Review: Luciano Maggiore + Francesco fuzz Brasini - Chàsm Achanés
Folk at the Boring Machines label have drawn comparisons with New York minimalist Phill Niblock when describing the sound of Chàsm Achanés. Harmonically you can hear where they’re coming from – low drones are pitched far enough apart to be distinguishable, but close enough together to grate and groan as part of a twisted block of sound that refuses lift itself out of dissonance. But unlike Niblock, who tends to disregard the conventional concept of structure and gradually morphs his music in a manner that is unnoticeable and unrelenting, this collaboration is slightly more explicit in its dynamic shifts.
A guttural moan of horn takes a central role in the first half of this 35-minute track, smudged into a gruesome cloud of black fog, hanging overhead like an ominous fanfare. Various swirling drones eventually make a careful entrance before cutting back and re-entering again, with the eerie spells of quiet haunted by the promise of their return.
The whole piece seems caught in a surreal state of suspension – the music appears to make a very natural ascent towards climax without ever really reaching it. The closest it comes is the unnerving culmination of sound at 25-30 minutes, at which point the dissonance adopts a terrifying, oncoming storm-style presence and rises up through the middle of the soundscape.
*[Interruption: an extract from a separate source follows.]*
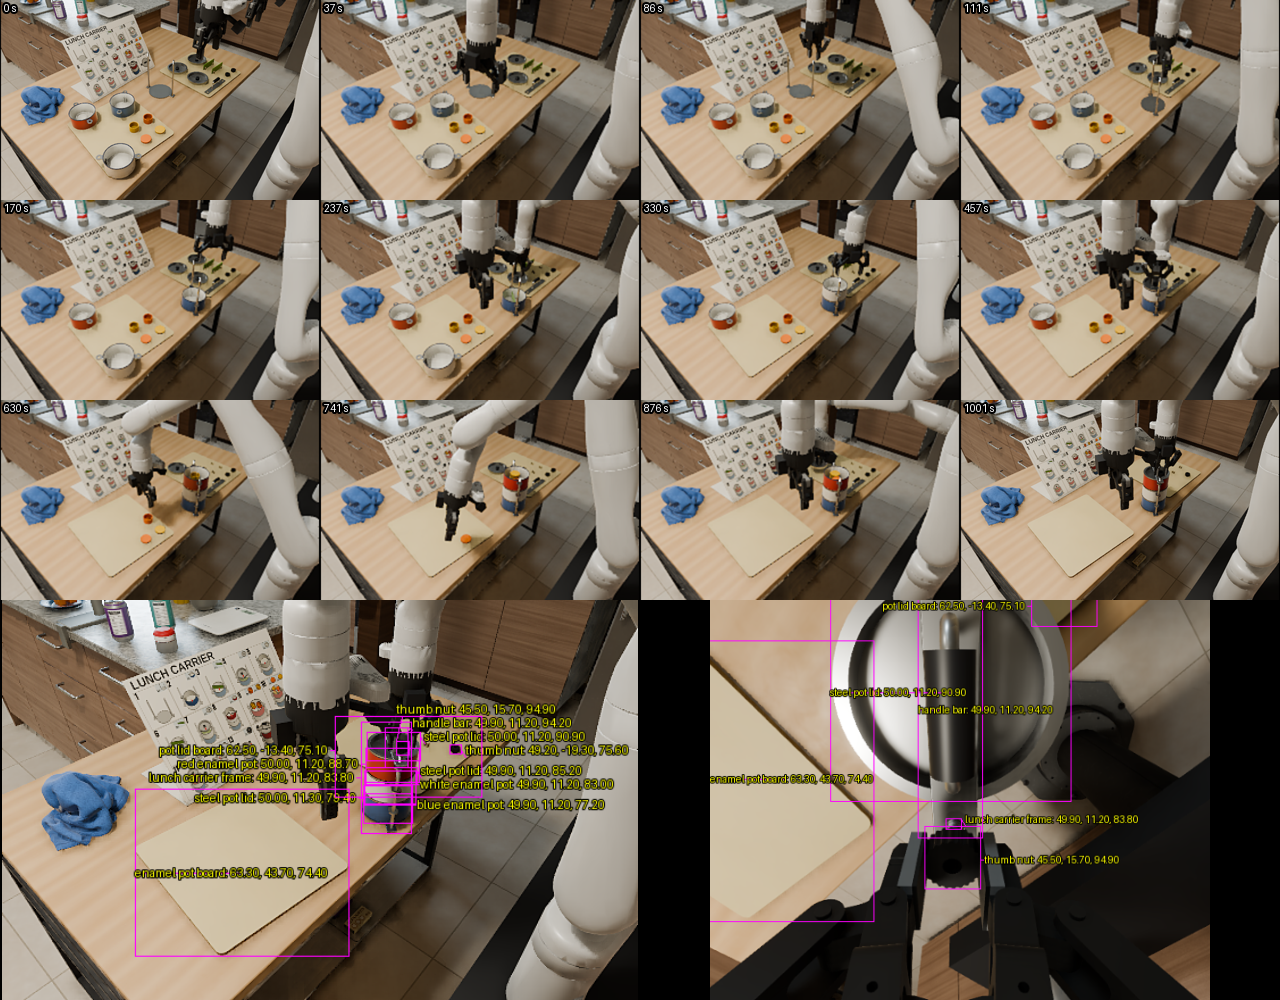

It appears to edge very slightly towards a resolution for the final five minutes. Part of me wishes it had come to a halt before this happens, leaving the listener with the internal echoes of the music at its most harrowing and fresh with the unease and confusion that accompanies a piece ending on a powerfully inconclusive note, like being abruptly shaken out of a nightmare. But as it is, the piece eases itself gradually into silence, listener emotions subside, and normality is carefully restored bit by bit. I’m still quite addicted to this collaboration regardless. For the most part it’s utterly brilliant.